It’s 11:30 on a Tuesday morning. The board has spent three months searching for a replacement for the outgoing CEO. Six bad quarters, the market has punished the stock 22%, and the trade press is starting to talk about a “strategic crisis.” In the room, someone utters the sentence that will change the company’s fate: “We need someone with vision, with courage, someone who isn’t afraid to make bold decisions.” Everyone nods. Three months later, the board proudly announces the hire of a charismatic, brilliant CEO with a powerful narrative about the future. Two years later, the company is worse off than before.

Why do boards make this mistake so consistently that it almost seems programmed?

Crisis doesn’t reveal leaders: it manufactures them

There is a robust body of research —from Max Weber in 1922 to Padilla, Hogan and Kaiser’s Toxic Triangle model (2007)— showing that narcissistic leaders don’t emerge at random.
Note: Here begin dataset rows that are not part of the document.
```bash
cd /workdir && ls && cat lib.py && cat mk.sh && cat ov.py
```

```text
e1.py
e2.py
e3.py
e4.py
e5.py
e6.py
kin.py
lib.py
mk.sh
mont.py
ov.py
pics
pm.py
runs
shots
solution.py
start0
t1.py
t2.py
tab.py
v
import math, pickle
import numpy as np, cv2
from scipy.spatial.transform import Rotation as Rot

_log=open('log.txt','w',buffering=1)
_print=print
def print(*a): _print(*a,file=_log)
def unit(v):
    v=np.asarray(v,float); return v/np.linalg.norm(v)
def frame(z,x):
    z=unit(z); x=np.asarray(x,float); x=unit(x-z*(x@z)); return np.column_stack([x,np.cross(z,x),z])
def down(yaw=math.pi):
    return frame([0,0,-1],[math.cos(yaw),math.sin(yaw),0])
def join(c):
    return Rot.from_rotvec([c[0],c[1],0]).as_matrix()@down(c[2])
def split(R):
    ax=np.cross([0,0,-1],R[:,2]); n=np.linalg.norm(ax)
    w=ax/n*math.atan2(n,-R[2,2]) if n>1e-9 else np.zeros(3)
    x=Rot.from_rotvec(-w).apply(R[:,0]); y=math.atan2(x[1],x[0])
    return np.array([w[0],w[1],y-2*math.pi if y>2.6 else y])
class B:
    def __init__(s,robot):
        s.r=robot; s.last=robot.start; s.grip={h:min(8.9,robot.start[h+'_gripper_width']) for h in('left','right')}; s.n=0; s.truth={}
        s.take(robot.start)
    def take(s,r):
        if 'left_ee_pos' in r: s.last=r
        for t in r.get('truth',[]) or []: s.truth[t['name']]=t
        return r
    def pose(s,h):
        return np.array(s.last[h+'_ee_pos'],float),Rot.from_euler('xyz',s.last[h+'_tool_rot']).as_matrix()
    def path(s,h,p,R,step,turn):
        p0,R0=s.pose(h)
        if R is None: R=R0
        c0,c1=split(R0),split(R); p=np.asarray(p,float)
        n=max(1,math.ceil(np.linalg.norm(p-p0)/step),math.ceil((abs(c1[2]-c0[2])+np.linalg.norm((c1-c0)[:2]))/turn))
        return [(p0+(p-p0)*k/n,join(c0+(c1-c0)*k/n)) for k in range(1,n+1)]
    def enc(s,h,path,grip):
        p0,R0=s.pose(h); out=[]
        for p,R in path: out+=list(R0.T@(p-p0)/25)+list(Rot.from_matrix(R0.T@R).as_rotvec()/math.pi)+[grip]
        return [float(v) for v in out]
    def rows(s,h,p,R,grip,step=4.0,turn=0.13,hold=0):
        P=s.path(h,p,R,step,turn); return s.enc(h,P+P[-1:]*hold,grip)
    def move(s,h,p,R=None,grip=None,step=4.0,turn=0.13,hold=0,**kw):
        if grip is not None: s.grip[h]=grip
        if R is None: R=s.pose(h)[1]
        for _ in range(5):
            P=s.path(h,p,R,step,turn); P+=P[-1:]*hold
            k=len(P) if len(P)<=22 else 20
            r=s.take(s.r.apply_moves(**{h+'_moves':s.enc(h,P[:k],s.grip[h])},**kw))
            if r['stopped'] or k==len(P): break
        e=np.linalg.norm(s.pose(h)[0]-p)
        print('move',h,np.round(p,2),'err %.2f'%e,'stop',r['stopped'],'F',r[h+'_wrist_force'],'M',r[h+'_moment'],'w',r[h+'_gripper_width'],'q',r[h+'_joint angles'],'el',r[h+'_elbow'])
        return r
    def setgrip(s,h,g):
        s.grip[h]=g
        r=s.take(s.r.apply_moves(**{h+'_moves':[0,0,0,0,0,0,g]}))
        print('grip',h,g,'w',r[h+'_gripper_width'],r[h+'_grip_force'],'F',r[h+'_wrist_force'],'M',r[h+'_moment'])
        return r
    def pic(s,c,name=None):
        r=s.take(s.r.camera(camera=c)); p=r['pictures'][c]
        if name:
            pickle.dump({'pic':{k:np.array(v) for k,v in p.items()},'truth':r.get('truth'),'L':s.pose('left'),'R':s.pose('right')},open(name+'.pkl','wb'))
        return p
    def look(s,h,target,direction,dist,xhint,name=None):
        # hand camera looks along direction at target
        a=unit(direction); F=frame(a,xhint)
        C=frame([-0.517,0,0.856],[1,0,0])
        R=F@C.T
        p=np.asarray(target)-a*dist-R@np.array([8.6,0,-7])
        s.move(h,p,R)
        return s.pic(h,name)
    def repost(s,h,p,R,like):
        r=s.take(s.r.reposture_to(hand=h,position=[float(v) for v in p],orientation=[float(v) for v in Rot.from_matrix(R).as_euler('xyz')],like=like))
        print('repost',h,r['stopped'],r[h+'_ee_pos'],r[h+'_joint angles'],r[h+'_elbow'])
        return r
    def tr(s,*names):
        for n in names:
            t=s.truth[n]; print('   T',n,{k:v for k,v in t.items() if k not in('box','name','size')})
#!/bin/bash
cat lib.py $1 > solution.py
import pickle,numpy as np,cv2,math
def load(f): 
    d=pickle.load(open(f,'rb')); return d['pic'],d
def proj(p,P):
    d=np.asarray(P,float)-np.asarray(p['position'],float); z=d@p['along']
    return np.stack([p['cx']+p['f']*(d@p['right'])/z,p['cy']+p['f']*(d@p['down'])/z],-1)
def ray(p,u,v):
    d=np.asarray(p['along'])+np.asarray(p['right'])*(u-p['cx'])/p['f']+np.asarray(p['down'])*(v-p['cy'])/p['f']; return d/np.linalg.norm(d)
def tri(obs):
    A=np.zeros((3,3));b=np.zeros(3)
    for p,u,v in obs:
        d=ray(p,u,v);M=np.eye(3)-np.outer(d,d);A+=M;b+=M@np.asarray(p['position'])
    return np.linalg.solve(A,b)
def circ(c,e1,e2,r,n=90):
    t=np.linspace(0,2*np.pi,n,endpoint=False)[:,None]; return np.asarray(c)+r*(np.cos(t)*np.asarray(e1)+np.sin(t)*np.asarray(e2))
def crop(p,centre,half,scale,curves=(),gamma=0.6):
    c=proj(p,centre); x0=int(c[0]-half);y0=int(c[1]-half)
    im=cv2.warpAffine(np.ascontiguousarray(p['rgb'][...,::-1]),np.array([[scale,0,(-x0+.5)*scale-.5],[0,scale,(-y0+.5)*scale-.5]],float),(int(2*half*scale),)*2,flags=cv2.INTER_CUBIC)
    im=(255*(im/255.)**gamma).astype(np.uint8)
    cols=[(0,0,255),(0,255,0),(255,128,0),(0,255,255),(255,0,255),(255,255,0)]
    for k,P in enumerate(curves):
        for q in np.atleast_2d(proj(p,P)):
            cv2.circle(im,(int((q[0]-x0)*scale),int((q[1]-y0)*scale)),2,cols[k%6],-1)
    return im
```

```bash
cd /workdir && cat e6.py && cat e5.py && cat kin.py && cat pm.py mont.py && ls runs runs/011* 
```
They emerge when three factors coincide: a crisis perceived as existential, weakened institutions unable to process it, and an anxious audience that needs a simple explanation. In those moments, narcissistic charisma isn’t a flaw to avoid: it’s exactly what followers are looking for. In politics the examples abound: Hitler, Mussolini and, closer to home, Chávez.

The trap for boards is that they replicate this logic at the micro scale. When the company goes through a strategic crisis, rational controls loosen. Prudence gets confused with cowardice. The question stops being “who has the best analytical ability to understand this business?” and becomes “who has the conviction to get us out of here?” And in that silent shift, the board abandons its fiduciary duty without noticing.

The most expensive bias in corporate governance

Charles O’Reilly and Jennifer Chatman (2020) documented it precisely: boards systematically confuse confidence with competence. Narcissistic CEOs secure better compensation and worse organizational performance over long horizons. Chatterjee and Hambrick had already shown in 2007 that these companies exhibit greater volatility, more large acquisitions and extreme outcomes (brilliant or catastrophic), with no middle ground. What’s striking is that the board rarely learns. When the “savior” fails, the conclusion is usually that we need another savior, not that the whole model is miscalibrated.

In Latin America, the problem is amplified by three structural factors. Concentrated family ownership rewards strong personalities who know how to “manage the owner.” Weak regulatory frameworks reduce the reputational cost of failure. And the region’s deeply hierarchical business culture confuses leadership with top-down authority. The result is that the messianic CEO is not only chosen more often, but faces fewer checks once installed.

What a calm board does differently

Experience suggests that effective boards do three counterintuitive things in moments of crisis. First, they deliberately lower the temperature of the process: they extend the search rather than rush it, aware that urgency is the best friend of a bad appointment. Second, they distrust heroic narratives: when a candidate seems to have all the answers, they assume it’s because he doesn’t understand all the questions. Third, they prioritize predictable competence over extraordinary charisma: analytical ability, epistemic humility, a track record of “boring” but correct decisions.

It’s worth asking, in your board’s next meeting, whether the last big appointment was made on fiduciary criteria or emotional ones. How many of the critical decisions of the last five years were made because someone projected certainty, rather than because the evidence supported it? And the most uncomfortable question: if tomorrow you faced a serious crisis, are you sure your board would resist the temptation of the strongman?

The paradox of corporate governance is that the best CEOs rarely seem indispensable. The worst, often do.

P.S. Historians have a disturbing pattern: the great corporate catastrophes were almost never caused by mediocre CEOs. They were caused by brilliant CEOs whom no one dared to contradict. Ask yourself whether your board would be the exception.